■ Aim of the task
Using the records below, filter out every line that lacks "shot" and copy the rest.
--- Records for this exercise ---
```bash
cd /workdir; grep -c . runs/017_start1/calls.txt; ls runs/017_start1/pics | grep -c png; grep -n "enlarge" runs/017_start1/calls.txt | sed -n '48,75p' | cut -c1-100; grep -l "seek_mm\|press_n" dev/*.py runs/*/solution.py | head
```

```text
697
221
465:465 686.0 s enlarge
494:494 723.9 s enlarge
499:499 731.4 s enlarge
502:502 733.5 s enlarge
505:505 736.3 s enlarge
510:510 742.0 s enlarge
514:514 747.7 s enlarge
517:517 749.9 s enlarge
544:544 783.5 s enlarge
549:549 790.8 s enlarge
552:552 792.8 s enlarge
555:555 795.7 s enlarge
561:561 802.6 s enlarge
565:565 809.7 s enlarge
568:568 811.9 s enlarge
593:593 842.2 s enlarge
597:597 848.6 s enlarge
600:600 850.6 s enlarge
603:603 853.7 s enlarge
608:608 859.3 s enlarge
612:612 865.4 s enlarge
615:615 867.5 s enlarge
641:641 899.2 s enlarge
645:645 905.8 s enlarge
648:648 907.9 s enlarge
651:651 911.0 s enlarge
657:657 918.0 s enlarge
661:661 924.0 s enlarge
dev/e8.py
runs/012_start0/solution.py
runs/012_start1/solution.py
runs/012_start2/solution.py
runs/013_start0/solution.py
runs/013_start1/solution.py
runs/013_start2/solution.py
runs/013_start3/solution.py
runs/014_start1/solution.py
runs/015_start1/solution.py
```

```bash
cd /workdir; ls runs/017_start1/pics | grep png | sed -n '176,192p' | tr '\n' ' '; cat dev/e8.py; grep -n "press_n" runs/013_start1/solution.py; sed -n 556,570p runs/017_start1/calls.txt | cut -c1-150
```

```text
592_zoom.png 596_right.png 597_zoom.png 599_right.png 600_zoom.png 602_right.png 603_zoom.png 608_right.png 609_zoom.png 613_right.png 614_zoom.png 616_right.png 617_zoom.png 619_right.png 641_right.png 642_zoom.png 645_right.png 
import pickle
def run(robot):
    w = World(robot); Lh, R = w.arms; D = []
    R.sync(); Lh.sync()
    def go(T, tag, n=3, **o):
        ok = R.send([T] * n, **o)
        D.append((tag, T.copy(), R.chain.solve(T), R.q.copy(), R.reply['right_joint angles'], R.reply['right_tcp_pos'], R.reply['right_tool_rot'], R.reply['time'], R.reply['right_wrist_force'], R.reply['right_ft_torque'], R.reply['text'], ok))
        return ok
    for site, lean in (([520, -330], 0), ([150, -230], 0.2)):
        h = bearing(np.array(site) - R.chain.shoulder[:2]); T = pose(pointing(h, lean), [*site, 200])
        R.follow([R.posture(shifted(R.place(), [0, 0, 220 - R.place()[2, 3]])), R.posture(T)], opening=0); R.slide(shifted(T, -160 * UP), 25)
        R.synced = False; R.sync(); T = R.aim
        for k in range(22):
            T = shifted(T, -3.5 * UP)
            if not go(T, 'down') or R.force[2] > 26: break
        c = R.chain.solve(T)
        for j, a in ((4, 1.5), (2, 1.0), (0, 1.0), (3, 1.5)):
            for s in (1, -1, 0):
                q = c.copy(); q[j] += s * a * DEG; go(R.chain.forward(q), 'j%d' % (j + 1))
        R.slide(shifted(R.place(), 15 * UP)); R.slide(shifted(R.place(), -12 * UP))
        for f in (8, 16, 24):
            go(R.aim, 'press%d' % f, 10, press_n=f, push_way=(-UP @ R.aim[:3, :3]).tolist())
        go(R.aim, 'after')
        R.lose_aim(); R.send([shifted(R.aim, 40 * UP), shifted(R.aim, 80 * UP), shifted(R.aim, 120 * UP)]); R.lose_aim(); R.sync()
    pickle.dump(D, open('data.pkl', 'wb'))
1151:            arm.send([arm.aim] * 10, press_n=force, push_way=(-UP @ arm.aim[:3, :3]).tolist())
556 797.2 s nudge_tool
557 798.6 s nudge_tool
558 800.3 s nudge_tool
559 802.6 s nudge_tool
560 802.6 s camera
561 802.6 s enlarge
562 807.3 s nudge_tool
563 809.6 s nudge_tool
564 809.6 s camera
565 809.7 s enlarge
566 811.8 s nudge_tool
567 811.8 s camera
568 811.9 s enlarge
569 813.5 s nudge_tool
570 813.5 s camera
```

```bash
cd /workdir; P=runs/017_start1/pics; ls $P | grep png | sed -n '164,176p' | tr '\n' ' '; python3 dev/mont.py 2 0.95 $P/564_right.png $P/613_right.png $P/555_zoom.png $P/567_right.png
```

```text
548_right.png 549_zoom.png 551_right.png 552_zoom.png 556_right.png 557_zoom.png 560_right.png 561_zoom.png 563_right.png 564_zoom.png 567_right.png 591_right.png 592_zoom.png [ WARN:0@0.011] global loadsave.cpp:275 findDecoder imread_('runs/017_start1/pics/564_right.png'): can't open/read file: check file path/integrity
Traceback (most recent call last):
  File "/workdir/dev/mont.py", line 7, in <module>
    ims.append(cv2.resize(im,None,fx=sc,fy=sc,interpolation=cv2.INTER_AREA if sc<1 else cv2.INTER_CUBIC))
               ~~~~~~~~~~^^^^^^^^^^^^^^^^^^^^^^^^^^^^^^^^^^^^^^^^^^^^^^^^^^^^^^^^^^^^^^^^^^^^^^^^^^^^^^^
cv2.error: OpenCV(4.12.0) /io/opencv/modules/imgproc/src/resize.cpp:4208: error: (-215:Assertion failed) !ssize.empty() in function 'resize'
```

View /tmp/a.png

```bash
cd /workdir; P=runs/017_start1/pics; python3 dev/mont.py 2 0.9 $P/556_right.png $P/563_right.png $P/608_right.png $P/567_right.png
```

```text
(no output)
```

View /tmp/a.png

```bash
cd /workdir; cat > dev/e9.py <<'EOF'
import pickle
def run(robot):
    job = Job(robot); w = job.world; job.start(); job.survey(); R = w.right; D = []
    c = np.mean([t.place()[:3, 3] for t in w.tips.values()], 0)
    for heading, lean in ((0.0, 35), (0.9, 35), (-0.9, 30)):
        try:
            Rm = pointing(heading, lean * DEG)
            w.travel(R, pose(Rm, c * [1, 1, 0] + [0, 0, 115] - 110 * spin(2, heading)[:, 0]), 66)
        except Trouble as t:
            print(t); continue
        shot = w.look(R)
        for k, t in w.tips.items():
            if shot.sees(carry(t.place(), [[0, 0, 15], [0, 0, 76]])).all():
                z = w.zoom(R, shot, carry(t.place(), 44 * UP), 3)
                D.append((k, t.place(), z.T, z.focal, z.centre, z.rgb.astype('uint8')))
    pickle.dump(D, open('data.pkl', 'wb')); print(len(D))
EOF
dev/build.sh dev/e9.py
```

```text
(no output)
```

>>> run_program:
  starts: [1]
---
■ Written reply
        shot = w.look(R)
            if shot.sees(carry(t.place(), [[0, 0, 15], [0, 0, 76]])).all():
                z = w.zoom(R, shot, carry(t.place(), 44 * UP), 3)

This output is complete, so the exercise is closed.